At 05:40 PM 08/13/1999 -0600, John W. Burgeson wrote:
>That's about the way I read it also. Johnson may be properly chastised,
>it appears, for using as an example of what he sees as silly thinking by
>evolutionists an example 20 years out of date, but that seems to me to be
>a trivial chide. As I understand it, at one time the "rodent to whale"
>line WAs espoused as, at least, a valid hypothesis; the apparent fact
>that it is not now regarded as a valid hypothesis does not change the
>thrust of Johnson's argument; using a more recent example would have been
>better, but then, of course, 20 years from now he'd be out of date again!
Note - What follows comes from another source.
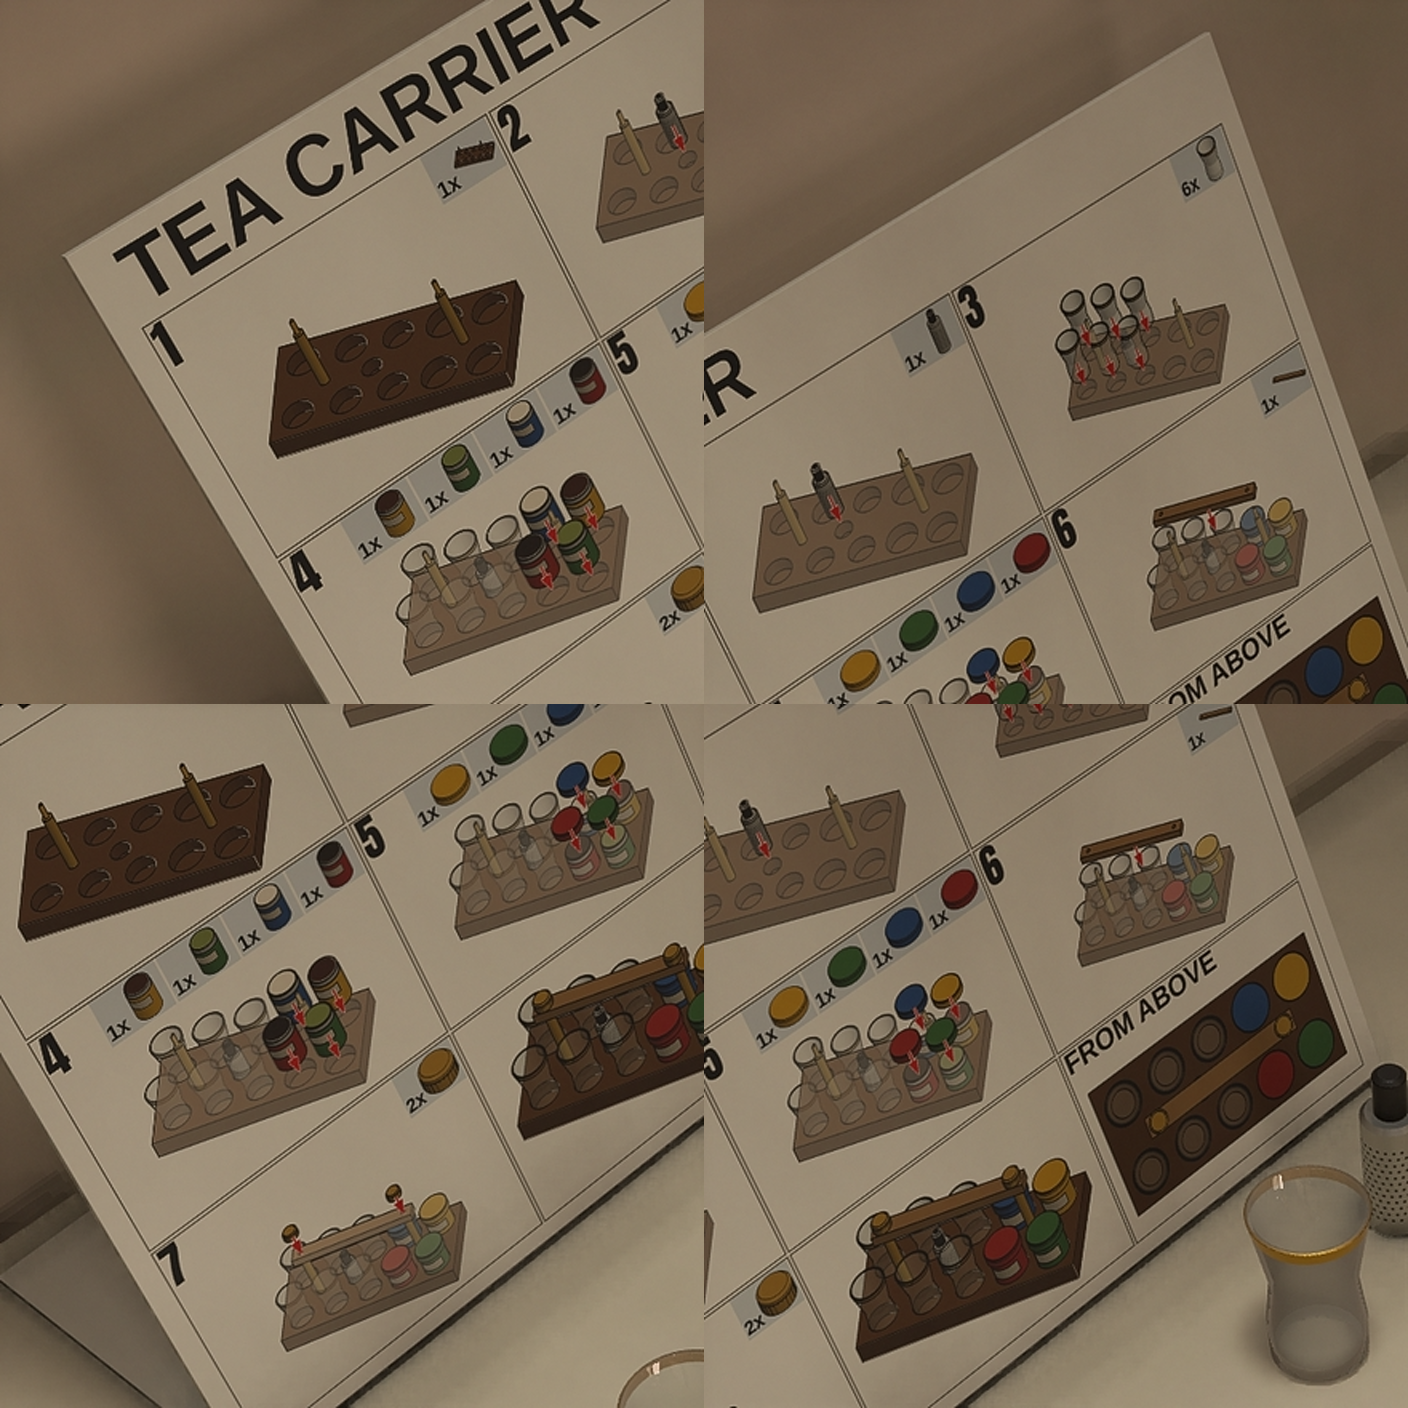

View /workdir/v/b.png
Burgy, I obviously haven't read everything on this topic, but I have NEVER
read that rodents were once considered as whale progenitors--NEVER. Can
you provide a reference for this? Stahl, the 20 year out of date book that
Johnson quotes, certainly doesn't say that.

Romer, in 1968, says that creodont carnivores gave rise to the whales (A.
S. Romer, Man and the Vertebrates, (Baltimore: Penguin Books, 1968), p.
176,177.)

My book is in storage but I recall this was in the 1948 version of that
book also.

Colbert says that the whales are isolated from other groups (Edwin H. Colbert,
Evolution of the Vertebrates, (New York: John Wiley and Sons, 1969), p. 336)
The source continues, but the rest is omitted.